We can only guess how deeply this failure of elementary civics education afflicts America. Covid has brought it into high relief. The virulent transmissibility of the covid virus endangers any unvaccinated person who comes in contact with it. We’ve surpassed by a hundred thousand the 1918-1920 Spanish influenza toll of 675,000 Americans.
Nationwide, the mask thing is pretty much over with, except at doctor’s offices, hospitals, airports, and aboard planes. In the Northeast, where upwards of 70 percent have been vaccinated, people are beginning to feel safe. In the South and elsewhere it’s a different story. Mask mandates for schoolchildren, meant to protect the kids, rile the folks who still think Trump won the election.
The “masks required” signs are gone. A store in Brevard, N.C., offers a 5 percent discount for either wearing masks or showing proof of vaccination. But the public is done with masks. I’ve noticed, when I’m wearing a mask, people look at me strangely. The numbers of vaccinations are growing, but painfully slowly. The docs advise that unvaccinated people still should wear them.
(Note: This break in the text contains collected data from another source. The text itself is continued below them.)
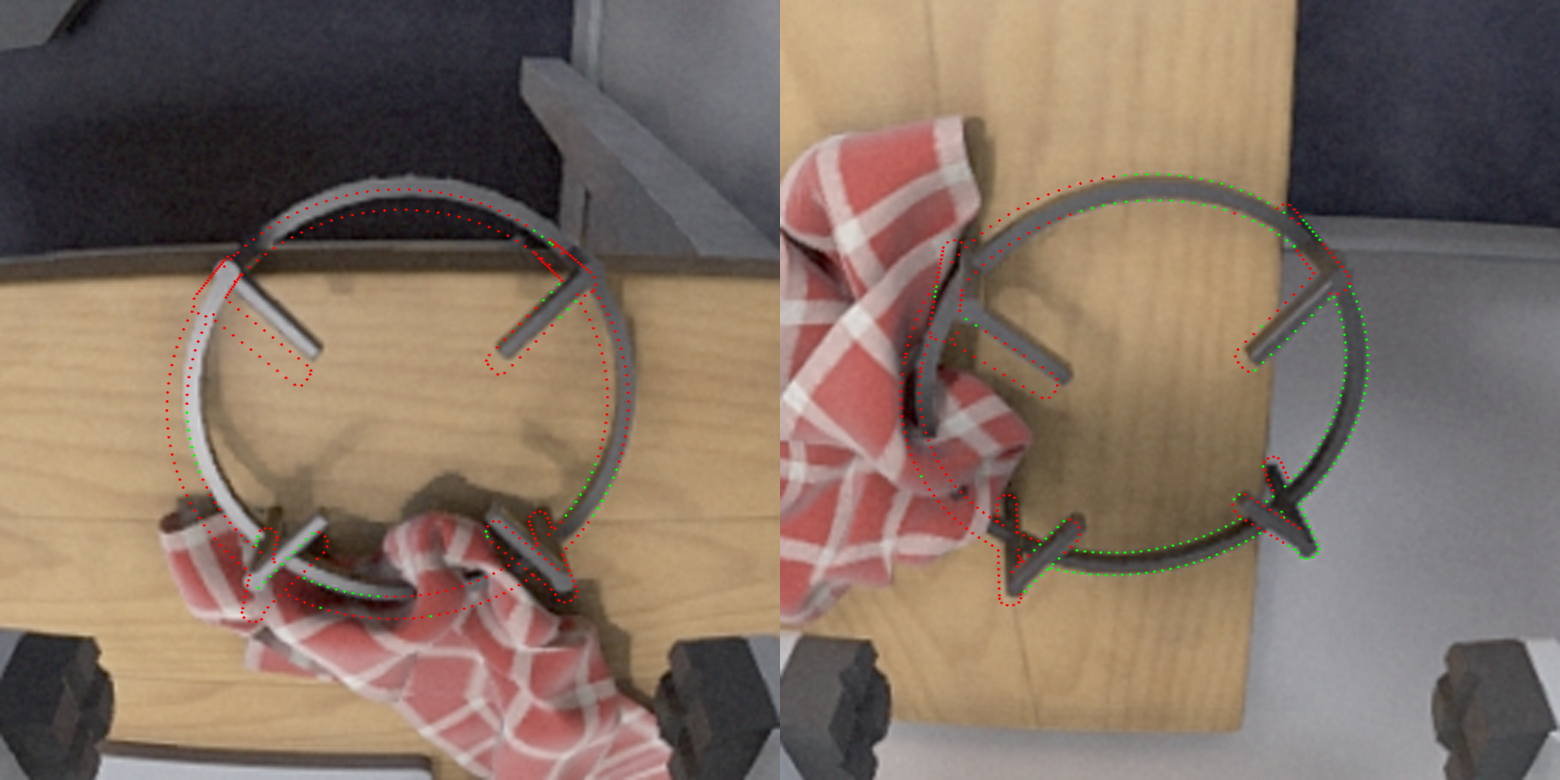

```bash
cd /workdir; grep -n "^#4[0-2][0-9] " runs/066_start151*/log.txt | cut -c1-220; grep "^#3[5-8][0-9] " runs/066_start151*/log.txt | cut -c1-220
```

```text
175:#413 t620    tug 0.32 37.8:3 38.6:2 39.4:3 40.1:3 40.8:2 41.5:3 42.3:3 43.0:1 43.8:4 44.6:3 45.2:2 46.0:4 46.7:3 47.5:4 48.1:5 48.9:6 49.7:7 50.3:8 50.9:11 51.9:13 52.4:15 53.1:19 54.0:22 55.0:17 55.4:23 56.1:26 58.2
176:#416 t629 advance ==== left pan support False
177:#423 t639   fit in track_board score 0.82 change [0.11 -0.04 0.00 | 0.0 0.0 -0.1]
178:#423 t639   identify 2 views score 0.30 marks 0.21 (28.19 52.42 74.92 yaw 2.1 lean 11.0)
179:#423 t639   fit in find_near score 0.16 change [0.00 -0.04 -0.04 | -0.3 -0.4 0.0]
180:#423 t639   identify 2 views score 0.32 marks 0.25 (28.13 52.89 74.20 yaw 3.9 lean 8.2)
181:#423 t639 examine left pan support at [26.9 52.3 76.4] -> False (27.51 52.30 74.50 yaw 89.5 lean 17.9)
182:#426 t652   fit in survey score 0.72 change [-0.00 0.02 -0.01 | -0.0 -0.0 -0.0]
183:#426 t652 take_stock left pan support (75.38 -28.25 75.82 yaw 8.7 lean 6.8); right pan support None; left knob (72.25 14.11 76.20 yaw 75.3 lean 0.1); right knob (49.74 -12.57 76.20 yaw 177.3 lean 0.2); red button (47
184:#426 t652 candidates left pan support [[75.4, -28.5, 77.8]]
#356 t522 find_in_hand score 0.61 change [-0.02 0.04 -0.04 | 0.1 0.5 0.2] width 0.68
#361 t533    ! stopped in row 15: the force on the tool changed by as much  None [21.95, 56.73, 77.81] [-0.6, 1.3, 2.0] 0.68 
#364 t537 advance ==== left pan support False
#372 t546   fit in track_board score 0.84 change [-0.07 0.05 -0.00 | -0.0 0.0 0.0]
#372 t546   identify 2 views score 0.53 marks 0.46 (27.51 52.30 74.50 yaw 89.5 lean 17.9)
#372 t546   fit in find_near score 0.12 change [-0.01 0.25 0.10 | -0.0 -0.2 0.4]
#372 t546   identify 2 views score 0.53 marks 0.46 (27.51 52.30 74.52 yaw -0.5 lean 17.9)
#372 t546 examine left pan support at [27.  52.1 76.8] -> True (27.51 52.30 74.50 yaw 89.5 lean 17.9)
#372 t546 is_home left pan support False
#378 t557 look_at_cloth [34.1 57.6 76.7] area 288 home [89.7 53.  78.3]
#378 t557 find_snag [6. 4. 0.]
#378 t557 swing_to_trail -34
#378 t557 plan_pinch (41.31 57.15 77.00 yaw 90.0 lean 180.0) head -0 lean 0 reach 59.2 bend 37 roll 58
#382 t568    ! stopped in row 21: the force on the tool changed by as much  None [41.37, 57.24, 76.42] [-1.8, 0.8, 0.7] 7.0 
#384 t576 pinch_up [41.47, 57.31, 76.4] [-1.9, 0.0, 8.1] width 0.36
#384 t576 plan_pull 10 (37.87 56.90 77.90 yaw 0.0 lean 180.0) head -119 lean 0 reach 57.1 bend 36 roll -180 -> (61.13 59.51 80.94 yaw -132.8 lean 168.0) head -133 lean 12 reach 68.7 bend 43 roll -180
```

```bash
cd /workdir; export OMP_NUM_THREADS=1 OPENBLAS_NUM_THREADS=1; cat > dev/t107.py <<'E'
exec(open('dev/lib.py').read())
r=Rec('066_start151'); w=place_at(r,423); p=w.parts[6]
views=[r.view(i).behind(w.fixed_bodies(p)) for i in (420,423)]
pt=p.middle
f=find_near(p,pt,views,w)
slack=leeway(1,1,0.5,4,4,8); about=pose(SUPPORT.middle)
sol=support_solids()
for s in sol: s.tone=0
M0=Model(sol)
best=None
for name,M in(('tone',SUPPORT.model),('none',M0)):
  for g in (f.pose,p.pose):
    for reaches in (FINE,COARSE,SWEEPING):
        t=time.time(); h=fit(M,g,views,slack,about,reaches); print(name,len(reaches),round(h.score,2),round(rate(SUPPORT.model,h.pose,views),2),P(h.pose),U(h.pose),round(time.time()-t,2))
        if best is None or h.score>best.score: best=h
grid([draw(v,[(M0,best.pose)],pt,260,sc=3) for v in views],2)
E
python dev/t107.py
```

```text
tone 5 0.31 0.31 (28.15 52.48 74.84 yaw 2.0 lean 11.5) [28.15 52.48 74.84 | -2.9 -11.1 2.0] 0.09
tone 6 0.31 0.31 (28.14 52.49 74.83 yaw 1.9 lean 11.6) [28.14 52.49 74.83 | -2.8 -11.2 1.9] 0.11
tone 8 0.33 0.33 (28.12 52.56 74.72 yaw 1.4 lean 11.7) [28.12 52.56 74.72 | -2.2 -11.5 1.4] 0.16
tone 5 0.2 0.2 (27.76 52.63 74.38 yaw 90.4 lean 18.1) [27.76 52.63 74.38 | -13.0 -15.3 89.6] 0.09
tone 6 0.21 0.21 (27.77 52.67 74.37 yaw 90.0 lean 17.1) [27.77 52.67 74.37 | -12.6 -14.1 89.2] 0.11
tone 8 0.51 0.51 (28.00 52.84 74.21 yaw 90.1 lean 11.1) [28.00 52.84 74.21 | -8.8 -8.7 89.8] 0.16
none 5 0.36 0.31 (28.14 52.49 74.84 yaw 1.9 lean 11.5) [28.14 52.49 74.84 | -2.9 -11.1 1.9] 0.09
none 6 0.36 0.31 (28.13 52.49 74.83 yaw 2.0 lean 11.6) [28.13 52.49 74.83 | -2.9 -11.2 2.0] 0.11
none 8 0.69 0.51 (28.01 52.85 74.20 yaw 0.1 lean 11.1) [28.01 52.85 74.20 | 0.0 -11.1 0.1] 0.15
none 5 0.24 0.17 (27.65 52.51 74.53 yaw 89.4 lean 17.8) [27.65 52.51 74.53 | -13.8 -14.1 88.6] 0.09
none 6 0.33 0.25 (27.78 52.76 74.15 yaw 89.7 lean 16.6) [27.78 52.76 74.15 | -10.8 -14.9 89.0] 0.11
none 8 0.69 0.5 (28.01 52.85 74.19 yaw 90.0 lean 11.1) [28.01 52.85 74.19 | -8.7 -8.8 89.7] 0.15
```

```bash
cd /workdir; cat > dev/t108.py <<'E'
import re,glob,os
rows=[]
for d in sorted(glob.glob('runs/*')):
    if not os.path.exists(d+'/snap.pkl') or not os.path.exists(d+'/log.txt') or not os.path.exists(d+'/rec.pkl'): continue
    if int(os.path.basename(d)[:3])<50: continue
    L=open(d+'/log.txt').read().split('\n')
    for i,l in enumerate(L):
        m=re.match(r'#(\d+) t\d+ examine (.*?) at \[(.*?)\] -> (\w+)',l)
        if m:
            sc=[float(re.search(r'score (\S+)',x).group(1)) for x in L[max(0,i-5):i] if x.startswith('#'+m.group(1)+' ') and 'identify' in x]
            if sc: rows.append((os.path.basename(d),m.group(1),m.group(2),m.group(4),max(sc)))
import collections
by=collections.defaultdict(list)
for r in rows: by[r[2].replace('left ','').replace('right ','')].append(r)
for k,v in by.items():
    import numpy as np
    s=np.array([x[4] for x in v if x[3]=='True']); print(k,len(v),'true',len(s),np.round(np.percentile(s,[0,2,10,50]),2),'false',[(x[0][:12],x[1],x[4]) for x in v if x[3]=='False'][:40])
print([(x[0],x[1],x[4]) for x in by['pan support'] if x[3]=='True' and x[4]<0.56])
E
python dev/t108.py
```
But the unvaccinated are not wearing them. They’re not wearing them because they don’t believe the scientists, the epidemiologists who have studied viruses and their pathologies for years—for decades, some of them. The Grundy folks aren’t shy with their opinions: they don’t trust the vaccine, it was rushed, it’s the Democrats and Biden. I ask: we know where Fauci and NIH head Francis Collins went to college. Where did you get your medical degree?
The Founding Fathers demanded liberty from King George, Jefferson wrote about it in the Declaration, the Constitution safeguards it, our servicemen and women stand guard worldwide to defend it. How did it mutate into willingness to risk infecting others with a deadly disease?
Sandy is set for her booster on Thursday, and hopes the line won’t be too long. Maybe the guy ahead of me will show up again. Maybe he’ll bring his friends. Maybe those Grundy County folks, and their friends in this town, will figure out why those scientists tell them to get vaccinated. And get over the anger.